Police Scotland is looking at whether £660,000 raised specifically to fight a second independence campaign may have been spent on other things.
On Tuesday, SNP leader and First Minister Humza Yousaf said the SNP had decided not to pay Mr Murrell’s legal fees as he was no longer its chief executive.
However he also ruled out Mr Murrell being suspended for now.
He said: “I’m not asking Peter Murrell to resign or suspend his membership.
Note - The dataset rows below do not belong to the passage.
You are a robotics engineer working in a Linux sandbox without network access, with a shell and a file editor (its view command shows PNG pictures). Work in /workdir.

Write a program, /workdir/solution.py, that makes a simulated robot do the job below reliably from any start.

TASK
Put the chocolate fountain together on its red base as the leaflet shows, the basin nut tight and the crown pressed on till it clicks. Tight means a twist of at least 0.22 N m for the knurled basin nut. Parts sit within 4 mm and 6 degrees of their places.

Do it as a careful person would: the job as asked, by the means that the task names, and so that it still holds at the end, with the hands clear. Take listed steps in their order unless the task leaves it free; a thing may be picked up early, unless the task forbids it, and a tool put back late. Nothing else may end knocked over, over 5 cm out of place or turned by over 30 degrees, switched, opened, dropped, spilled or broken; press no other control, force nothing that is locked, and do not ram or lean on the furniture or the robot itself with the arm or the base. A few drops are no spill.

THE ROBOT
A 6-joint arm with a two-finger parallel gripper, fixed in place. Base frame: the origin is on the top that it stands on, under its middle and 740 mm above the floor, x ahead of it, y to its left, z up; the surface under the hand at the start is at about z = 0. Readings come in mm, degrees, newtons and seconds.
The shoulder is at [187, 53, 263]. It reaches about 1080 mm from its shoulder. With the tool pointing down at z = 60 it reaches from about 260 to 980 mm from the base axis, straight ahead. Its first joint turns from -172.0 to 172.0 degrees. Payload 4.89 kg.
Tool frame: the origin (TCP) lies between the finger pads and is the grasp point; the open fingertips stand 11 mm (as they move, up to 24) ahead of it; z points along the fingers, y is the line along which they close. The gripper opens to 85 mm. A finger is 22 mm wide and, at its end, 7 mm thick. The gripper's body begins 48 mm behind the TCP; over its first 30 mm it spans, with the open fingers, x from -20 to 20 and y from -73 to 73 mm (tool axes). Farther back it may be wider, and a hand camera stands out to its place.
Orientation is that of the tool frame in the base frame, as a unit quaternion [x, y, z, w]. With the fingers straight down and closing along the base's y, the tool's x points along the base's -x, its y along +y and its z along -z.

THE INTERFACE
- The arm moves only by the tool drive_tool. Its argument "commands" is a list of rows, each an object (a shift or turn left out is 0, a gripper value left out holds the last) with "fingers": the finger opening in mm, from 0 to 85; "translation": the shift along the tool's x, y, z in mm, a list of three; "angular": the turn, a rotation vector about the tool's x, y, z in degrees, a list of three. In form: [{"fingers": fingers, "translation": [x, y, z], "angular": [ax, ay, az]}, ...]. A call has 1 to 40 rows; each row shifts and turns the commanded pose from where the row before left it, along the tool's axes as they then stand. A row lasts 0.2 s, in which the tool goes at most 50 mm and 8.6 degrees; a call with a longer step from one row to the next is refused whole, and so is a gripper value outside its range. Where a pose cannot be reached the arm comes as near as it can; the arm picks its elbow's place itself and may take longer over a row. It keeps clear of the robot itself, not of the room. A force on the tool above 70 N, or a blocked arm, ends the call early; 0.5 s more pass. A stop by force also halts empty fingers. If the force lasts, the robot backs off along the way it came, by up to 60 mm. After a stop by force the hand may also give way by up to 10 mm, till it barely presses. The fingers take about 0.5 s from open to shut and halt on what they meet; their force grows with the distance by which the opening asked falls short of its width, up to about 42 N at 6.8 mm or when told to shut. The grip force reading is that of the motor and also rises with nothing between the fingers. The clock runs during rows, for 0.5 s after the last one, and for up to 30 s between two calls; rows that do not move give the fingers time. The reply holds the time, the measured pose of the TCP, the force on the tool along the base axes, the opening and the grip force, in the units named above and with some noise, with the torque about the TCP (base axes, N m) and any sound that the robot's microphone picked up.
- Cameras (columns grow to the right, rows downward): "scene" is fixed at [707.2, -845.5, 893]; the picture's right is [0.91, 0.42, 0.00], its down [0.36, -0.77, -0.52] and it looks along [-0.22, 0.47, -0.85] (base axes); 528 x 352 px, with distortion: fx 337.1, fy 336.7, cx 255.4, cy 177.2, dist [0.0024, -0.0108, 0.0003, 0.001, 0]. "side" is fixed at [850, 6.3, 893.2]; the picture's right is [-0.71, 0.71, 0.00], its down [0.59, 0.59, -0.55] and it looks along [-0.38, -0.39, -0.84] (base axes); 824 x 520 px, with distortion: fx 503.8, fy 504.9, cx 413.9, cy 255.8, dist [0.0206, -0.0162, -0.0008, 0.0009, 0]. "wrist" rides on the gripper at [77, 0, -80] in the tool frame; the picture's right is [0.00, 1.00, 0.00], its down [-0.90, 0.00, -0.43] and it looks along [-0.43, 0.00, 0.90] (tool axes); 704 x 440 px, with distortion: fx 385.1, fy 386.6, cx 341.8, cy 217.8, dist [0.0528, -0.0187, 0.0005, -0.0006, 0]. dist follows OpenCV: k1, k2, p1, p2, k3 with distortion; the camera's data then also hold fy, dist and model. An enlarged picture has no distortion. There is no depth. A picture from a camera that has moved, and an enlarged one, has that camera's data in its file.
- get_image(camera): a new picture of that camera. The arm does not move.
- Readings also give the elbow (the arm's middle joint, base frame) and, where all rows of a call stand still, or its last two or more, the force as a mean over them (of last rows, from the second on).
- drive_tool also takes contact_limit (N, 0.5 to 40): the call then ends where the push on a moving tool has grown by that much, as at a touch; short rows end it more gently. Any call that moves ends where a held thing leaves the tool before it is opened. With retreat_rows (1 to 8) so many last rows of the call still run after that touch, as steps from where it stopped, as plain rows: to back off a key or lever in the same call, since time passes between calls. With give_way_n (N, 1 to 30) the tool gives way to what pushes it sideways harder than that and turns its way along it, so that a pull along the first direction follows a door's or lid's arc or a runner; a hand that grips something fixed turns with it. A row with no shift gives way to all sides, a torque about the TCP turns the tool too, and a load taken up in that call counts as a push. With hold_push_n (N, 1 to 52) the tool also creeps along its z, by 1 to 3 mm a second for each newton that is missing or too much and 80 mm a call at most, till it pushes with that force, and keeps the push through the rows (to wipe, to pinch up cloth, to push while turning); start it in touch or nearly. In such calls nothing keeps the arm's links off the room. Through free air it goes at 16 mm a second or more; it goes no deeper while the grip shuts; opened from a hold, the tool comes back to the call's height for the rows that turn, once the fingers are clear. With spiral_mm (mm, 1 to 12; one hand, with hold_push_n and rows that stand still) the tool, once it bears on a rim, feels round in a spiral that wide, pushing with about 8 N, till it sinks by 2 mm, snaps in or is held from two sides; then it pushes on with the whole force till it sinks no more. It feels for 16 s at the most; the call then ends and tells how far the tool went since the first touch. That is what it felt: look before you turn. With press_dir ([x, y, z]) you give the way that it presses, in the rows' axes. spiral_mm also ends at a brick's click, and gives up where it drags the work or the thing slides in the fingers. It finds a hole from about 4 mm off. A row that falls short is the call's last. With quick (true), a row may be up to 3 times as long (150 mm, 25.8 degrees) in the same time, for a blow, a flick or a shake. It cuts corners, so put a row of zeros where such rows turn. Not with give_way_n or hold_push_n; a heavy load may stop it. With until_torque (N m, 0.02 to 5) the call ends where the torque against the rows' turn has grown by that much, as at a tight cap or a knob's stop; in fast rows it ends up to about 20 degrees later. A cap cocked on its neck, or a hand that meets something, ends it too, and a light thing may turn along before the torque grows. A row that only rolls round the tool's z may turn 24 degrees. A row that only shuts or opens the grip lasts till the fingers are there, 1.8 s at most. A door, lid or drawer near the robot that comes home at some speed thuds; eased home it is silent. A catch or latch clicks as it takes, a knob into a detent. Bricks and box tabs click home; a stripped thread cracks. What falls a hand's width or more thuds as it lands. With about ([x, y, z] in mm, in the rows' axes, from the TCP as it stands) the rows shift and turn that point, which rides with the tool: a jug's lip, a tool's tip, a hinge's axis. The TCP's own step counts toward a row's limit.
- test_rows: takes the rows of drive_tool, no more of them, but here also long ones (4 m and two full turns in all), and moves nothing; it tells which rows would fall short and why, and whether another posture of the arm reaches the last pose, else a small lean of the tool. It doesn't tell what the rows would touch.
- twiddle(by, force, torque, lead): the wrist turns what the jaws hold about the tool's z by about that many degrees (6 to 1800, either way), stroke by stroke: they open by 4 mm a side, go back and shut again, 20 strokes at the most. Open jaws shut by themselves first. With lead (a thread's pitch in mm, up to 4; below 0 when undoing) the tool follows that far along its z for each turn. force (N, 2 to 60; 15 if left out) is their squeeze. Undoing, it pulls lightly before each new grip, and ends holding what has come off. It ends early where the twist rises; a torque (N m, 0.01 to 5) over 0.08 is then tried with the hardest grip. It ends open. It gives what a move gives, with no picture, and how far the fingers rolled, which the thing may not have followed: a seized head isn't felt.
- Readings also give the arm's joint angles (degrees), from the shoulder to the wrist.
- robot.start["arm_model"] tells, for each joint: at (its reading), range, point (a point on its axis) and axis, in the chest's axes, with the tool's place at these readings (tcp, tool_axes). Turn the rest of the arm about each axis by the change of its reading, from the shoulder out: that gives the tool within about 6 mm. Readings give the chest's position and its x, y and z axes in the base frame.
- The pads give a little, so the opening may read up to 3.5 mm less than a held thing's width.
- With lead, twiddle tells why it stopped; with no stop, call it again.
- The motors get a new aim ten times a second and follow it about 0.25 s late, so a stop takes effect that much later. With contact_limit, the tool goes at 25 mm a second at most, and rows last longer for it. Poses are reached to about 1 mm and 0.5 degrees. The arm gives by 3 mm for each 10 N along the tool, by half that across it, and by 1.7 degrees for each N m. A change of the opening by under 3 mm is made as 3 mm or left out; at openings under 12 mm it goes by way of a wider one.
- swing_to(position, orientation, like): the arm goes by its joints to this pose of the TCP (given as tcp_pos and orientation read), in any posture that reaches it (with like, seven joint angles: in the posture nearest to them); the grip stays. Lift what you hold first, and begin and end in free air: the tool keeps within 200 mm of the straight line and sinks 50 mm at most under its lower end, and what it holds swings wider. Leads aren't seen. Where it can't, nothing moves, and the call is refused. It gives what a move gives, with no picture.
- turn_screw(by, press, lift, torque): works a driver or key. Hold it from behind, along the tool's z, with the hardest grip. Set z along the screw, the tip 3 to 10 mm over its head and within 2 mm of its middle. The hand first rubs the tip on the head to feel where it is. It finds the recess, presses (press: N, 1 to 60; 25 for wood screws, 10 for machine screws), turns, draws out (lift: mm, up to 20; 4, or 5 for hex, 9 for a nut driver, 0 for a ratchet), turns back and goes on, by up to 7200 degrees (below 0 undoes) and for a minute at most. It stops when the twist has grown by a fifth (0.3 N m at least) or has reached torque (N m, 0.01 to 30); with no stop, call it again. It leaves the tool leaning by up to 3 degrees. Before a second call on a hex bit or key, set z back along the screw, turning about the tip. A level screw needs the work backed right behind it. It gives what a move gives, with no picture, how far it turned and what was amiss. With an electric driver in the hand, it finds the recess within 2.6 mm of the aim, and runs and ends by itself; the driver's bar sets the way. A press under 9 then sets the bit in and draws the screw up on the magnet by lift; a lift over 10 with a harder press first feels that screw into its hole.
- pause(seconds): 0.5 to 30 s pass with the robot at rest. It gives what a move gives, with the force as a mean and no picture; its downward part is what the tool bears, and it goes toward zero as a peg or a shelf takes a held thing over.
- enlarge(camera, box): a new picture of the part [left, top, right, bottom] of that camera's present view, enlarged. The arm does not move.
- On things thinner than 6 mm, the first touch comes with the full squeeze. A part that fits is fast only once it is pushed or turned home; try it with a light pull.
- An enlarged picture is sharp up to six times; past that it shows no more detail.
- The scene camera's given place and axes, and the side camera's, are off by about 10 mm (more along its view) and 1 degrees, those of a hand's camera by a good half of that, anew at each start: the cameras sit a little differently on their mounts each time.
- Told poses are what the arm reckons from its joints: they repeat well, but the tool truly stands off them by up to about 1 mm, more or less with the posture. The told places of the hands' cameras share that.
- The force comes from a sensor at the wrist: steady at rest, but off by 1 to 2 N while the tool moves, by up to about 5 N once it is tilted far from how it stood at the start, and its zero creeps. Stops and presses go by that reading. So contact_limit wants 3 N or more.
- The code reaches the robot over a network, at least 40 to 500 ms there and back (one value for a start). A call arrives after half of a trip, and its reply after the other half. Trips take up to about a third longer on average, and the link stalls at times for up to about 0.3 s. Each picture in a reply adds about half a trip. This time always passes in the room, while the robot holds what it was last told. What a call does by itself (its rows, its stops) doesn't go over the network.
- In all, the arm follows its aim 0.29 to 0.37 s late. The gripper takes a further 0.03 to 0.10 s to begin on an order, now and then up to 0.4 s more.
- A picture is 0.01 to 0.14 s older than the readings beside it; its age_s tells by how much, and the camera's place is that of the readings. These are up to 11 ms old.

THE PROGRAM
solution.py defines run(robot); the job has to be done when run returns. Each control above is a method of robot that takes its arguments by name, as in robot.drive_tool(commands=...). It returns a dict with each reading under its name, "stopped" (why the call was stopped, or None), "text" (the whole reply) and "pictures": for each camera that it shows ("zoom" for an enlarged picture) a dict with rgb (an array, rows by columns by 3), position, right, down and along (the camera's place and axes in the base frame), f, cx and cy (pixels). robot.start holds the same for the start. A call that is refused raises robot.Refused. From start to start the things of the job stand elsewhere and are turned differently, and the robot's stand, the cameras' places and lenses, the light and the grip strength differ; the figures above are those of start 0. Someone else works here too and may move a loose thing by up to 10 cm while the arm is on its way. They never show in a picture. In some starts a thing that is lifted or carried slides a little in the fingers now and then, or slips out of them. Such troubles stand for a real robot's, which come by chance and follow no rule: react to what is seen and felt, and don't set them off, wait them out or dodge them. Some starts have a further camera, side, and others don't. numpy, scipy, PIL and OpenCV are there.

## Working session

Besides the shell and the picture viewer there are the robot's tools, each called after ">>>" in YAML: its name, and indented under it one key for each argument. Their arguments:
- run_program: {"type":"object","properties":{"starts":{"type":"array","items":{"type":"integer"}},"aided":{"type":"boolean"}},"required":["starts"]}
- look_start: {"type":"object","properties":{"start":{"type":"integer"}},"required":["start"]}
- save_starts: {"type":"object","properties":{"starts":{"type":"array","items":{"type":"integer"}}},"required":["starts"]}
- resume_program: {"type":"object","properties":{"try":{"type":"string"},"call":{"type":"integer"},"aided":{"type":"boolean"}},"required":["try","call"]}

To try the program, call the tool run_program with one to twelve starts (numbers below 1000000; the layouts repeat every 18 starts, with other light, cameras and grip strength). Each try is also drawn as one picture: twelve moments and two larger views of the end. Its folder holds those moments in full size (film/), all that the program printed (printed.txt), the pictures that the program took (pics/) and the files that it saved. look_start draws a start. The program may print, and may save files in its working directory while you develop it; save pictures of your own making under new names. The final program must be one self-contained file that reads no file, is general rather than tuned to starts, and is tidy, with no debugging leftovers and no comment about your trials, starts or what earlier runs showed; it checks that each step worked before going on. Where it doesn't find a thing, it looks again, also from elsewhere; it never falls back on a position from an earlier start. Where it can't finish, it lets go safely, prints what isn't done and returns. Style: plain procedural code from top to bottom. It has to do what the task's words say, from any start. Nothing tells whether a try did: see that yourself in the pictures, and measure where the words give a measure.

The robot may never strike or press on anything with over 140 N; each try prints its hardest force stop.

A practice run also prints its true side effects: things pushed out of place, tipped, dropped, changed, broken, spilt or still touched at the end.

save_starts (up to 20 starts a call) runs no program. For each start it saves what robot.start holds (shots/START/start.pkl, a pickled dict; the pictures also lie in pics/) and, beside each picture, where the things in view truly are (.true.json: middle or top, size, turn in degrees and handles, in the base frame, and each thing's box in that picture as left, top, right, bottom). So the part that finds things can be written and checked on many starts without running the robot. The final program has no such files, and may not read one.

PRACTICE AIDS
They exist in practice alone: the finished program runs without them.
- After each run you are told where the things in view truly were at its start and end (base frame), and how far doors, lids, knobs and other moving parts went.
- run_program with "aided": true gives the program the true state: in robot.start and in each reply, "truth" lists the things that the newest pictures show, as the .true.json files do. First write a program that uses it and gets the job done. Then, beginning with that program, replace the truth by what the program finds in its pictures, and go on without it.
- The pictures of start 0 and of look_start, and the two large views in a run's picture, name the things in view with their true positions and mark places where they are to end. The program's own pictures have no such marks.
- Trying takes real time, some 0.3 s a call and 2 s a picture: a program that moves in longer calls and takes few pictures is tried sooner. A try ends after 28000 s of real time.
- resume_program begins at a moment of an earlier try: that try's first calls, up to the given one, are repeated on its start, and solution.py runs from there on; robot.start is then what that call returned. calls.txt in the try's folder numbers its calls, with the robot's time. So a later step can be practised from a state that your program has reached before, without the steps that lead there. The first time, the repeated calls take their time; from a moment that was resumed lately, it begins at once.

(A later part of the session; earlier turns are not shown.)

I tend to operate on the premise that people are innocent until proven guilty.”
However, writing in the Herald’s sister paper, The National, Ms Cherry said the approach to Mr Murrell was not consistent with the party’s recent treatment of other members.
She said: “Others have not enjoyed the same leniency.
“One thinks of Michelle Thomson, never arrested, ultimately exonerated but thrown under the bus at the first hint of trouble.
“Tim Rideout was suspended for six months for an ill-judged tweet.
“Gender-critical women have been suspended indefinitely for tweets exercising their right to freedom of belief and freedom of speech.
“This difference in approach is neither fair nor in accordance with the principles of natural justice. In some cases, it might even amount to unlawful discrimination.”
Ms Thomson was suspended while police looked at her property dealings, while Mr Rideout was suspended after a row over a ‘racist’ tweet about then Home Secretary Priti Patel.
Ms Cherry, the MP for Edinburgh South West, said the SNP’s disciplinary procedures needed to be clarified.
She went on: “The anomalies in how the SNP’s complaints and disciplinary process has been applied are part of a much wider problem with the party’s management which is now in the public domain because of recent events.
“I am conscious from my conversations with party members and from my mailbox that what has occurred has been deeply shocking for many.
“For others, including myself, while some of the visuals have been shocking, the fact that there is a significant problem has come as no surprise.”